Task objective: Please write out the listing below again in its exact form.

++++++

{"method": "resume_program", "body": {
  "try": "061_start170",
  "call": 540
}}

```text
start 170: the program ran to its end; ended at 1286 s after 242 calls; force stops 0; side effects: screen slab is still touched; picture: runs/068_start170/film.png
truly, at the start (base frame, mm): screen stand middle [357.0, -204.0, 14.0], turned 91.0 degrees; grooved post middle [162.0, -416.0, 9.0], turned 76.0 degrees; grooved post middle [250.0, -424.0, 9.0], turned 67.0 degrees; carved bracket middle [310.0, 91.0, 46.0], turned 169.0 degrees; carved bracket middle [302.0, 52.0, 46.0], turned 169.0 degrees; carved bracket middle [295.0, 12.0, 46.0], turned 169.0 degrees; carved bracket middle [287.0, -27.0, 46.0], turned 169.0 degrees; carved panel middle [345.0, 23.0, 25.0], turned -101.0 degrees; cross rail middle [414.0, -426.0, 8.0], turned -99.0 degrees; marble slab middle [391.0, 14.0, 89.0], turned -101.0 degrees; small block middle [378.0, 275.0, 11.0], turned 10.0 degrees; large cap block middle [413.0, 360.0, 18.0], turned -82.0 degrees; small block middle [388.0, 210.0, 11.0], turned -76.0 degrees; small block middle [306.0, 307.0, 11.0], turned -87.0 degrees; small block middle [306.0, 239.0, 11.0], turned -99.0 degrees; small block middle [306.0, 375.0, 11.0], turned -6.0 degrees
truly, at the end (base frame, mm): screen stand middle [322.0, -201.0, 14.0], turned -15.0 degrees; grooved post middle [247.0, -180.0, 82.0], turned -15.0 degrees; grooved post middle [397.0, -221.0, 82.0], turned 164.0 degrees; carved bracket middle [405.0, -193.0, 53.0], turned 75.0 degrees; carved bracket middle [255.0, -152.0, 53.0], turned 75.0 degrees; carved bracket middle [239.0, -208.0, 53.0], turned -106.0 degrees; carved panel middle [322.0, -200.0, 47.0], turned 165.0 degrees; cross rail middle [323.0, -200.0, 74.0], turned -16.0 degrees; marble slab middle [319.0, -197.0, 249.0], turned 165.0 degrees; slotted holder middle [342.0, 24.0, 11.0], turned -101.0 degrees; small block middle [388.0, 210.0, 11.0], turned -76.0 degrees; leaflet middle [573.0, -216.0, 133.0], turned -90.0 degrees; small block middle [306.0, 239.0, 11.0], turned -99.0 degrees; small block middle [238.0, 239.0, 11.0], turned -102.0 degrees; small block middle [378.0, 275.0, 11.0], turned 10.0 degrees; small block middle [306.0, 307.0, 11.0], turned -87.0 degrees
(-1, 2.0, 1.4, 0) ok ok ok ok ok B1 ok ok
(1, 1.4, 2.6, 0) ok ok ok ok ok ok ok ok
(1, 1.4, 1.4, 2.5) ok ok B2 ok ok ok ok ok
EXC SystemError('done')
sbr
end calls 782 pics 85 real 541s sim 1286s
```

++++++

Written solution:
{"method": "resume_program", "body": {
  "try": "061_start170",
  "call": 540
}}

```text
start 170: the program ran to its end; ended at 1286 s after 242 calls; force stops 0; side effects: screen slab is still touched; picture: runs/068_start170/film.png
truly, at the start (base frame, mm): screen stand middle [357.0, -204.0, 14.0], turned 91.0 degrees; grooved post middle [162.0, -416.0, 9.0], turned 76.0 degrees; grooved post middle [250.0, -424.0, 9.0], turned 67.0 degrees; carved bracket middle [310.0, 91.0, 46.0], turned 169.0 degrees; carved bracket middle [302.0, 52.0, 46.0], turned 169.0 degrees; carved bracket middle [295.0, 12.0, 46.0], turned 169.0 degrees; carved bracket middle [287.0, -27.0, 46.0], turned 169.0 degrees; carved panel middle [345.0, 23.0, 25.0], turned -101.0 degrees; cross rail middle [414.0, -426.0, 8.0], turned -99.0 degrees; marble slab middle [391.0, 14.0, 89.0], turned -101.0 degrees; small block middle [378.0, 275.0, 11.0], turned 10.0 degrees; large cap block middle [413.0, 360.0, 18.0], turned -82.0 degrees; small block middle [388.0, 210.0, 11.0], turned -76.0 degrees; small block middle [306.0, 307.0, 11.0], turned -87.0 degrees; small block middle [306.0, 239.0, 11.0], turned -99.0 degrees; small block middle [306.0, 375.0, 11.0], turned -6.0 degrees
truly, at the end (base frame, mm): screen stand middle [322.0, -201.0, 14.0], turned -15.0 degrees; grooved post middle [247.0, -180.0, 82.0], turned -15.0 degrees; grooved post middle [397.0, -221.0, 82.0], turned 164.0 degrees; carved bracket middle [405.0, -193.0, 53.0], turned 75.0 degrees; carved bracket middle [255.0, -152.0, 53.0], turned 75.0 degrees; carved bracket middle [239.0, -208.0, 53.0], turned -106.0 degrees; carved panel middle [322.0, -200.0, 47.0], turned 165.0 degrees; cross rail middle [323.0, -200.0, 74.0], turned -16.0 degrees; marble slab middle [319.0, -197.0, 249.0], turned 165.0 degrees; slotted holder middle [342.0, 24.0, 11.0], turned -101.0 degrees; small block middle [388.0, 210.0, 11.0], turned -76.0 degrees; leaflet middle [573.0, -216.0, 133.0], turned -90.0 degrees; small block middle [306.0, 239.0, 11.0], turned -99.0 degrees; small block middle [238.0, 239.0, 11.0], turned -102.0 degrees; small block middle [378.0, 275.0, 11.0], turned 10.0 degrees; small block middle [306.0, 307.0, 11.0], turned -87.0 degrees
(-1, 2.0, 1.4, 0) ok ok ok ok ok B1 ok ok
(1, 1.4, 2.6, 0) ok ok ok ok ok ok ok ok
(1, 1.4, 1.4, 2.5) ok ok B2 ok ok ok ok ok
EXC SystemError('done')
sbr
end calls 782 pics 85 real 541s sim 1286s
```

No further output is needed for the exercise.